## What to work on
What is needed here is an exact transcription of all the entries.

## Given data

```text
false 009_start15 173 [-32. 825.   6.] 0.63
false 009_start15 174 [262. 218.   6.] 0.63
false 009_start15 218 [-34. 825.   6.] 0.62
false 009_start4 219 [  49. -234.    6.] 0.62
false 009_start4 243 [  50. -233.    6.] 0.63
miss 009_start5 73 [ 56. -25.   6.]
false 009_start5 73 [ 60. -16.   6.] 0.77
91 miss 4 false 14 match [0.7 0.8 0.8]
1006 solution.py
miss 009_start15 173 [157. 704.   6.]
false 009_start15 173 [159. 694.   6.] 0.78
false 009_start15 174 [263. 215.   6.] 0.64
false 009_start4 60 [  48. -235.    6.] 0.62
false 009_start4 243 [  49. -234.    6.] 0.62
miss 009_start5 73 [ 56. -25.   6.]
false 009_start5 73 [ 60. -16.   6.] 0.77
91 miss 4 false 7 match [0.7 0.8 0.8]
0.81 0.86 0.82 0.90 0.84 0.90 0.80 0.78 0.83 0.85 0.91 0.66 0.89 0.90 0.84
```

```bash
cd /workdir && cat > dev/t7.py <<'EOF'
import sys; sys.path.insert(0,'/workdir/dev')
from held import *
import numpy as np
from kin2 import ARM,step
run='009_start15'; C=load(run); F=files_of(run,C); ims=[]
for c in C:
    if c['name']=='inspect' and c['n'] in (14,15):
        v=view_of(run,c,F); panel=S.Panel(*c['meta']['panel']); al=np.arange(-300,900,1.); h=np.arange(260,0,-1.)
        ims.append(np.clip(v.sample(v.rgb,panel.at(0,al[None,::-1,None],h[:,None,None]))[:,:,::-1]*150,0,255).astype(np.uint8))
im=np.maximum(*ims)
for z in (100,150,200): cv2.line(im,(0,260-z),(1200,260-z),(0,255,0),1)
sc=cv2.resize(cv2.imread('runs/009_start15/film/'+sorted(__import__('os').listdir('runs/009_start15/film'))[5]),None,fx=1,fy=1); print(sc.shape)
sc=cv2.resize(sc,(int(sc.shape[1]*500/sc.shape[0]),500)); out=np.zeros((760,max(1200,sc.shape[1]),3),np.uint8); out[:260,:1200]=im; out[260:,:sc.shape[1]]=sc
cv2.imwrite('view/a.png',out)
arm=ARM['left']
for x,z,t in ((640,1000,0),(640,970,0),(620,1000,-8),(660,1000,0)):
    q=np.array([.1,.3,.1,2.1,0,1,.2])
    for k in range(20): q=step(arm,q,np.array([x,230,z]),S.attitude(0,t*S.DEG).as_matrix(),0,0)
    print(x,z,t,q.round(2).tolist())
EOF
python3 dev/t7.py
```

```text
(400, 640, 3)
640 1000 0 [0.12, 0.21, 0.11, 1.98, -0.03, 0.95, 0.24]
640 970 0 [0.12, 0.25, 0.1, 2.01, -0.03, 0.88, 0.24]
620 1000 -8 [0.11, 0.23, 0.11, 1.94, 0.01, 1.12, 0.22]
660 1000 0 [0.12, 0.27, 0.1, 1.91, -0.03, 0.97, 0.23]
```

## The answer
```text
false 009_start15 173 [-32. 825.   6.] 0.63
false 009_start15 174 [262. 218.   6.] 0.63
false 009_start15 218 [-34. 825.   6.] 0.62
false 009_start4 219 [  49. -234.    6.] 0.62
false 009_start4 243 [  50. -233.    6.] 0.63
miss 009_start5 73 [ 56. -25.   6.]
false 009_start5 73 [ 60. -16.   6.] 0.77
91 miss 4 false 14 match [0.7 0.8 0.8]
1006 solution.py
miss 009_start15 173 [157. 704.   6.]
false 009_start15 173 [159. 694.   6.] 0.78
false 009_start15 174 [263. 215.   6.] 0.64
false 009_start4 60 [  48. -235.    6.] 0.62
false 009_start4 243 [  49. -234.    6.] 0.62
miss 009_start5 73 [ 56. -25.   6.]
false 009_start5 73 [ 60. -16.   6.] 0.77
91 miss 4 false 7 match [0.7 0.8 0.8]
0.81 0.86 0.82 0.90 0.84 0.90 0.80 0.78 0.83 0.85 0.91 0.66 0.89 0.90 0.84
```

```bash
cd /workdir && cat > dev/t7.py <<'EOF'
import sys; sys.path.insert(0,'/workdir/dev')
from held import *
import numpy as np
from kin2 import ARM,step
run='009_start15'; C=load(run); F=files_of(run,C); ims=[]
for c in C:
    if c['name']=='inspect' and c['n'] in (14,15):
        v=view_of(run,c,F); panel=S.Panel(*c['meta']['panel']); al=np.arange(-300,900,1.); h=np.arange(260,0,-1.)
        ims.append(np.clip(v.sample(v.rgb,panel.at(0,al[None,::-1,None],h[:,None,None]))[:,:,::-1]*150,0,255).astype(np.uint8))
im=np.maximum(*ims)
for z in (100,150,200): cv2.line(im,(0,260-z),(1200,260-z),(0,255,0),1)
sc=cv2.resize(cv2.imread('runs/009_start15/film/'+sorted(__import__('os').listdir('runs/009_start15/film'))[5]),None,fx=1,fy=1); print(sc.shape)
sc=cv2.resize(sc,(int(sc.shape[1]*500/sc.shape[0]),500)); out=np.zeros((760,max(1200,sc.shape[1]),3),np.uint8); out[:260,:1200]=im; out[260:,:sc.shape[1]]=sc
cv2.imwrite('view/a.png',out)
arm=ARM['left']
for x,z,t in ((640,1000,0),(640,970,0),(620,1000,-8),(660,1000,0)):
    q=np.array([.1,.3,.1,2.1,0,1,.2])
    for k in range(20): q=step(arm,q,np.array([x,230,z]),S.attitude(0,t*S.DEG).as_matrix(),0,0)
    print(x,z,t,q.round(2).tolist())
EOF
python3 dev/t7.py
```

```text
(400, 640, 3)
640 1000 0 [0.12, 0.21, 0.11, 1.98, -0.03, 0.95, 0.24]
640 970 0 [0.12, 0.25, 0.1, 2.01, -0.03, 0.88, 0.24]
620 1000 -8 [0.11, 0.23, 0.11, 1.94, 0.01, 1.12, 0.22]
660 1000 0 [0.12, 0.27, 0.1, 1.91, -0.03, 0.97, 0.23]
```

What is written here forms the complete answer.